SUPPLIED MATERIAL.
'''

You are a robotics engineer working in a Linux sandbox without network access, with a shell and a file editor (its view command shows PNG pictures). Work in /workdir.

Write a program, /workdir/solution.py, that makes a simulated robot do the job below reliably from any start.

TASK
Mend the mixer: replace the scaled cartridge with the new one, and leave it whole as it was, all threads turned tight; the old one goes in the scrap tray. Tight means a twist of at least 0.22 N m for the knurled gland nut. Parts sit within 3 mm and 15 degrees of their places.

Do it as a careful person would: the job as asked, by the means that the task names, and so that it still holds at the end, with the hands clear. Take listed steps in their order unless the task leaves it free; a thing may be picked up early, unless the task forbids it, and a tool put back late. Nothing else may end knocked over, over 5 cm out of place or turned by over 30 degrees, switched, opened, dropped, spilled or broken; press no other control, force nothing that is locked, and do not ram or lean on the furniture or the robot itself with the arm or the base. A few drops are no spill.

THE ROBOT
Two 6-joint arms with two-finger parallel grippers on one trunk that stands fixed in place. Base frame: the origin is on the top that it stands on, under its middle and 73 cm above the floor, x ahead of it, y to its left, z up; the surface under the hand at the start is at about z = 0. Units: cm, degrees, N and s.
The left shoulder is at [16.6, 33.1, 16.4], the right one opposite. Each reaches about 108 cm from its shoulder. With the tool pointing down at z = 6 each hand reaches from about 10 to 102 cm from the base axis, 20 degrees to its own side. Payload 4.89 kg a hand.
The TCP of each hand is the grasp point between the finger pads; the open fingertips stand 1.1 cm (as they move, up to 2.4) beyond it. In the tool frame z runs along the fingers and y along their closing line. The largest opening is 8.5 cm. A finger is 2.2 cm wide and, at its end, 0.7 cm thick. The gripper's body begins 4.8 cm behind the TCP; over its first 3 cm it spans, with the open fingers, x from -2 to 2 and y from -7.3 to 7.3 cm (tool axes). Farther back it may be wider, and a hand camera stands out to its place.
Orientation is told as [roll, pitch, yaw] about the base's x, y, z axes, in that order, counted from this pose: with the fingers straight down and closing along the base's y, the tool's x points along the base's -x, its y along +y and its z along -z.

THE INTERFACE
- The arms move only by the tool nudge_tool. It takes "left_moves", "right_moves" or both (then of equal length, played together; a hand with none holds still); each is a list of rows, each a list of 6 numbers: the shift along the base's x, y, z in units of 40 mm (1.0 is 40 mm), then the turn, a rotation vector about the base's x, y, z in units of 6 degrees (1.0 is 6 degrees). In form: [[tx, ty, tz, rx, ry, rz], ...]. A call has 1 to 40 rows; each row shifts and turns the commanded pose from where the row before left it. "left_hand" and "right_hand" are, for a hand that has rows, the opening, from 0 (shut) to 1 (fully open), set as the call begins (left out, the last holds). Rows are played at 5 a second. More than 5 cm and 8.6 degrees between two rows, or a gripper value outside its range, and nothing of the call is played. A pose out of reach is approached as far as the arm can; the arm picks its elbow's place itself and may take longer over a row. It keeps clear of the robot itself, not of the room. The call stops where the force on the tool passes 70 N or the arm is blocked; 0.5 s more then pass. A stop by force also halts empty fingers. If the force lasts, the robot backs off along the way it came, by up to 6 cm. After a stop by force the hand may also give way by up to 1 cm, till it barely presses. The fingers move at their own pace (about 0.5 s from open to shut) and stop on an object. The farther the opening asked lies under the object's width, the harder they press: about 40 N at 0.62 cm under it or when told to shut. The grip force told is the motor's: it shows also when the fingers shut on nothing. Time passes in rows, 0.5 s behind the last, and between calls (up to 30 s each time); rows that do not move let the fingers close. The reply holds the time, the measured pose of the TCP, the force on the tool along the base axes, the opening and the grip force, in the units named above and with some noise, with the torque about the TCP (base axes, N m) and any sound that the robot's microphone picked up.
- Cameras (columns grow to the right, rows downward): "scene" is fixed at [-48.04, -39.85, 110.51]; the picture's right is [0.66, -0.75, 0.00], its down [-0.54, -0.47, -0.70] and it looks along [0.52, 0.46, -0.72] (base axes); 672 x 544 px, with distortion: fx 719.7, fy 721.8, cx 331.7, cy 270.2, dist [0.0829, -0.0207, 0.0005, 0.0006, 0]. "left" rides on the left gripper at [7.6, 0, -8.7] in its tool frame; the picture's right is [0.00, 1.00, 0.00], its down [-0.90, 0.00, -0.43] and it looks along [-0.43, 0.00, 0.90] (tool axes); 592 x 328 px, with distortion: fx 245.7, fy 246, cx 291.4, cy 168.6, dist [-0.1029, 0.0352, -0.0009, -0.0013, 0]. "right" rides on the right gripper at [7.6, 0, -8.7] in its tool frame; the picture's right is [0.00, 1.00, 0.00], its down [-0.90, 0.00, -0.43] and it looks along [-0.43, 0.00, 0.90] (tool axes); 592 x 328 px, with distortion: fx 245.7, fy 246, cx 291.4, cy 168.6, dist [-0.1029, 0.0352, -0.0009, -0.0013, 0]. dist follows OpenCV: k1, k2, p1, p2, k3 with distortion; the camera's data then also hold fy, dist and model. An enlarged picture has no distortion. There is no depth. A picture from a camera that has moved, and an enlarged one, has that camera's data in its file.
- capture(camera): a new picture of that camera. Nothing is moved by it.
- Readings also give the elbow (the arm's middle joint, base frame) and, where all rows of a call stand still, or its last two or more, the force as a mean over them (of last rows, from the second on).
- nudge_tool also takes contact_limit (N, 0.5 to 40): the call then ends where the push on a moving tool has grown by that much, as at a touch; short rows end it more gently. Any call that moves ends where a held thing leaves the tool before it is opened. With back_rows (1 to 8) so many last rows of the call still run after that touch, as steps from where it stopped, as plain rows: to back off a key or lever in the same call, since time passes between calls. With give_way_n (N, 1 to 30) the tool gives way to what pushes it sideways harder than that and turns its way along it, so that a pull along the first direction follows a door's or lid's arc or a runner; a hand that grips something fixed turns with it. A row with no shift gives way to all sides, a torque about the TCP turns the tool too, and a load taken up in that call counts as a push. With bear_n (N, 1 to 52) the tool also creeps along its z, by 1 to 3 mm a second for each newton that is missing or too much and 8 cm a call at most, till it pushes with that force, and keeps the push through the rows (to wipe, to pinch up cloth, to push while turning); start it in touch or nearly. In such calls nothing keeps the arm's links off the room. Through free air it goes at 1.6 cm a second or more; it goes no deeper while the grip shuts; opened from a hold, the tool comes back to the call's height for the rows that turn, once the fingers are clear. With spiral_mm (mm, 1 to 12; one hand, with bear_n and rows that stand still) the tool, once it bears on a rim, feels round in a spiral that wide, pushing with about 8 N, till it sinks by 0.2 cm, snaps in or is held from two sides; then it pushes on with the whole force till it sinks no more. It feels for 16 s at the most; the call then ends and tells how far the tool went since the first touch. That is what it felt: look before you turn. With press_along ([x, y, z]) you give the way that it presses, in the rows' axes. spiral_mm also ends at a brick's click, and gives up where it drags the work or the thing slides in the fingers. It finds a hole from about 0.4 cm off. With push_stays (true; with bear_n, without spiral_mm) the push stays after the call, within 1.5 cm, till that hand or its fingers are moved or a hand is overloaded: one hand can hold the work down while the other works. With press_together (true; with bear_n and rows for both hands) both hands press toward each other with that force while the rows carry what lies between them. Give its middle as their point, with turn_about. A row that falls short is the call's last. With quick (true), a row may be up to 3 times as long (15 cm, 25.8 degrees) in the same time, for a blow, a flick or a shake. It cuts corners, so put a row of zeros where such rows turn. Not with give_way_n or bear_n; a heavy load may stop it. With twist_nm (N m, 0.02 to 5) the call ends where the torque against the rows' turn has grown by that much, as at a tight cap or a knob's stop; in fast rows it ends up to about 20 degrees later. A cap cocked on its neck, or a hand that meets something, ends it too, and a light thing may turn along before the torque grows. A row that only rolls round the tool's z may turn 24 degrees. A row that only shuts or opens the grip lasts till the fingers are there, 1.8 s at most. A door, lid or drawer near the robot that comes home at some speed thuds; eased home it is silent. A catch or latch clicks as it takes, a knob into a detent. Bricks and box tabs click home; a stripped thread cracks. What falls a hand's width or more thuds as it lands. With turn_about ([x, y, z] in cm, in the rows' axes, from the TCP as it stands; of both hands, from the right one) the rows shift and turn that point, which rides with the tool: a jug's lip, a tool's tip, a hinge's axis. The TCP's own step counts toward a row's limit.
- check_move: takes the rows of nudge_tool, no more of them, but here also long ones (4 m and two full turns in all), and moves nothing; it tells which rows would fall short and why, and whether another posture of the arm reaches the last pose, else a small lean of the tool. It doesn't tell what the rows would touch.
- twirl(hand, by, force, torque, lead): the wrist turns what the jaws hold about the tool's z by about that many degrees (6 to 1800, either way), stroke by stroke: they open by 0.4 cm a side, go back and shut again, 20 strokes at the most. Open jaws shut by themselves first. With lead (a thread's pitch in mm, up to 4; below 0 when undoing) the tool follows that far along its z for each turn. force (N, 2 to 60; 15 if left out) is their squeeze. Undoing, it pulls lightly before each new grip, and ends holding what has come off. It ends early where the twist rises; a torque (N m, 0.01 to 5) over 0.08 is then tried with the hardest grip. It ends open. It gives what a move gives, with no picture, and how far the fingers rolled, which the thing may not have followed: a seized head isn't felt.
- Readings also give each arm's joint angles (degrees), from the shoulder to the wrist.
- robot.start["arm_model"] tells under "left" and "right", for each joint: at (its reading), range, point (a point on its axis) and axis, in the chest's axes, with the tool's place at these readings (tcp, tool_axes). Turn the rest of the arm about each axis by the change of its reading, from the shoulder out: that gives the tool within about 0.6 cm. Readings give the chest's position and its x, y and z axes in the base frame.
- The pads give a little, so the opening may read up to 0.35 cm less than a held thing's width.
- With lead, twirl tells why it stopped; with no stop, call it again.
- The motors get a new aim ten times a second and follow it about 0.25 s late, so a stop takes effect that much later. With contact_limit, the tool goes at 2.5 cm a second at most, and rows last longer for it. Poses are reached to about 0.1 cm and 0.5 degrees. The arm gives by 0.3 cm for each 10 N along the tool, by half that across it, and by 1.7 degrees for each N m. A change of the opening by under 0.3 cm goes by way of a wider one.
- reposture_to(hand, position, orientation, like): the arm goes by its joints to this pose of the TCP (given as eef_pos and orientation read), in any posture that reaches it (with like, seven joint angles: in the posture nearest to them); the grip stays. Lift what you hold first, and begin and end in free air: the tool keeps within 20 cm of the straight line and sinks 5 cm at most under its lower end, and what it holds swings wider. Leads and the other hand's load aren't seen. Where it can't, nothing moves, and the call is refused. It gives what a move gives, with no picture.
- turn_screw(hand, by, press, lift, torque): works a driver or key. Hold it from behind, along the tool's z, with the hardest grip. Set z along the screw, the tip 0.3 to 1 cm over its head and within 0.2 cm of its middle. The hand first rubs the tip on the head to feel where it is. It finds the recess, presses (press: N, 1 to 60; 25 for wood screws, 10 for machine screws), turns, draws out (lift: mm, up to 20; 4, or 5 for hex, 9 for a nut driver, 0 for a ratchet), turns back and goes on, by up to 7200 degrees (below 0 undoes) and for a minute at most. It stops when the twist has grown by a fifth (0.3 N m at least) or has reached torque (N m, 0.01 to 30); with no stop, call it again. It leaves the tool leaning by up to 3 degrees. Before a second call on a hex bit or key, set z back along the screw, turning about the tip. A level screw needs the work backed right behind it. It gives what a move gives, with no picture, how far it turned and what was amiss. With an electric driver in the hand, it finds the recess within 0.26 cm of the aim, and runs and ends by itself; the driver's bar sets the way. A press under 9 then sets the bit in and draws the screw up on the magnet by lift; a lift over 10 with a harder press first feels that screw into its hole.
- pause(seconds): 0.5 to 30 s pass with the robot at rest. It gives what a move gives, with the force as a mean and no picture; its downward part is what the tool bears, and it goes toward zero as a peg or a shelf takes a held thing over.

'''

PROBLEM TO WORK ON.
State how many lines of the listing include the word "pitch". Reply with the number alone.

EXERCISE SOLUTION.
2